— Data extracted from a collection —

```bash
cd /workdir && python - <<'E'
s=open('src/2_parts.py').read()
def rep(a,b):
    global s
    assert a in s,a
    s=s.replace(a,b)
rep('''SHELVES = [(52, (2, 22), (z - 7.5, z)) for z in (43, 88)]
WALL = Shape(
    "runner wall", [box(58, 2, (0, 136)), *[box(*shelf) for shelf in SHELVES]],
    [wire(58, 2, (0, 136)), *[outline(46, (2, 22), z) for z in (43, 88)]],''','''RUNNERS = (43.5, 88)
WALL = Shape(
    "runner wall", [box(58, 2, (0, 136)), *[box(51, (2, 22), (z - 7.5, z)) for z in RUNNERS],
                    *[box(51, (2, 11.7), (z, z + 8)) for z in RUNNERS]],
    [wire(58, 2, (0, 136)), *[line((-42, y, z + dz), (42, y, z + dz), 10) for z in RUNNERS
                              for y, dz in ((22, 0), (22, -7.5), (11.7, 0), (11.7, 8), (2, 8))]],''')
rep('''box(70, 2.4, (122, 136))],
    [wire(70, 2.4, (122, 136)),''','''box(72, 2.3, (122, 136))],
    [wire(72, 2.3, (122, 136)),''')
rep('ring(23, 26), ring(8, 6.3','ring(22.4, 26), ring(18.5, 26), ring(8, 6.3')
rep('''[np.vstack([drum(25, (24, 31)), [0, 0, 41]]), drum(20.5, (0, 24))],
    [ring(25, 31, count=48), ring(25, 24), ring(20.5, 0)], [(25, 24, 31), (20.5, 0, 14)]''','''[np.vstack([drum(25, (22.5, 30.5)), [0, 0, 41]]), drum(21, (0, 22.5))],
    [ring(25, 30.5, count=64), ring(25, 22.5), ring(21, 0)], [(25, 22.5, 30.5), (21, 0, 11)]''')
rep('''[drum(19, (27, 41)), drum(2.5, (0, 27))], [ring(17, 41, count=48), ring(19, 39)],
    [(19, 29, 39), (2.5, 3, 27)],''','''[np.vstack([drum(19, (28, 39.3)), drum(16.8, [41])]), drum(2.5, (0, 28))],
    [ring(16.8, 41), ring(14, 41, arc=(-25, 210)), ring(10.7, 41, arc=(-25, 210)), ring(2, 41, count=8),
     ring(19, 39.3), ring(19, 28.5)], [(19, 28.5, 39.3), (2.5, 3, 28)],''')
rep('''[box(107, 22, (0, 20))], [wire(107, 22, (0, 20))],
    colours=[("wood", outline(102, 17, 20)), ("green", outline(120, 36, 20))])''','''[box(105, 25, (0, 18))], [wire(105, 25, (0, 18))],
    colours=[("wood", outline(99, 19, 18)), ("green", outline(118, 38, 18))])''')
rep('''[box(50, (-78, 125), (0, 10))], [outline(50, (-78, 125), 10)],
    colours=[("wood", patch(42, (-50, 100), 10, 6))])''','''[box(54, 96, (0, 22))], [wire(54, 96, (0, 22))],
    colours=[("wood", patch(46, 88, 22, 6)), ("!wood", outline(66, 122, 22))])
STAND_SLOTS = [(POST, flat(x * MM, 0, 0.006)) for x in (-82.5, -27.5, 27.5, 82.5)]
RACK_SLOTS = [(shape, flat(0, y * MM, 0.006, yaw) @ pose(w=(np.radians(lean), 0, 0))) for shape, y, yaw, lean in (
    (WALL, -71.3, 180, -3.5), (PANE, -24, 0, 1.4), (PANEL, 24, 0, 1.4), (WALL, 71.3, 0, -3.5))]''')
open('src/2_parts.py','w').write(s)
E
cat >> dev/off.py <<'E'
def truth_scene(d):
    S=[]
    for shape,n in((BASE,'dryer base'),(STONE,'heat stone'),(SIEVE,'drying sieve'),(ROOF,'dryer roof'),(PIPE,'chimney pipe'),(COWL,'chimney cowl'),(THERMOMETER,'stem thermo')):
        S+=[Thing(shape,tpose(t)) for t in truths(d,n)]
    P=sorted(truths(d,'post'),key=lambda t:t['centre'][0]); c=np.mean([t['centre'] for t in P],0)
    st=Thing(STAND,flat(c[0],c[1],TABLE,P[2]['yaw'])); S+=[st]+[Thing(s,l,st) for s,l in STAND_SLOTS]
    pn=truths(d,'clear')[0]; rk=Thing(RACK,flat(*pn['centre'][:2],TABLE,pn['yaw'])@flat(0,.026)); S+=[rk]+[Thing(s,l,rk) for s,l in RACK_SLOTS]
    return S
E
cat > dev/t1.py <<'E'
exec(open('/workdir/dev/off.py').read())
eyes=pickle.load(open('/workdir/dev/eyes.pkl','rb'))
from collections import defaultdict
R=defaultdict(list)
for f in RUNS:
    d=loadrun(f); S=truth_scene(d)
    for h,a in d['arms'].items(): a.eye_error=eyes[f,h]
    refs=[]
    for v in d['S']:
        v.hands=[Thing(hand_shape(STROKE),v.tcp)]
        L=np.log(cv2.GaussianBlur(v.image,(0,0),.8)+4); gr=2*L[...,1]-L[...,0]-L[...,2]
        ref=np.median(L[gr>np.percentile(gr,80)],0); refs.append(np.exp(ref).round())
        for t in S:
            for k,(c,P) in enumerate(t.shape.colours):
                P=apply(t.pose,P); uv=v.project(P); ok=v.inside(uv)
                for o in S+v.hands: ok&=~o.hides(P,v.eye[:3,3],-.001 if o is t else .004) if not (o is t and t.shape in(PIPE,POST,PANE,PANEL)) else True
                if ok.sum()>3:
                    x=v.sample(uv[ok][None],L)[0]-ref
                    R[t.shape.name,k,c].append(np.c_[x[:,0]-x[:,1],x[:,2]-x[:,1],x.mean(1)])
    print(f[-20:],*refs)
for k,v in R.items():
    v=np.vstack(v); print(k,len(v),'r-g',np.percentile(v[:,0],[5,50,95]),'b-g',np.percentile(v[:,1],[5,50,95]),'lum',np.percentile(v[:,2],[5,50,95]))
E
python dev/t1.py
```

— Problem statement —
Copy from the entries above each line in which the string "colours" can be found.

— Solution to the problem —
    colours=[("wood", outline(102, 17, 20)), ("green", outline(120, 36, 20))])''','''[box(105, 25, (0, 18))], [wire(105, 25, (0, 18))],
    colours=[("wood", outline(99, 19, 18)), ("green", outline(118, 38, 18))])''')
    colours=[("wood", patch(42, (-50, 100), 10, 6))])''','''[box(54, 96, (0, 22))], [wire(54, 96, (0, 22))],
    colours=[("wood", patch(46, 88, 22, 6)), ("!wood", outline(66, 122, 22))])
            for k,(c,P) in enumerate(t.shape.colours):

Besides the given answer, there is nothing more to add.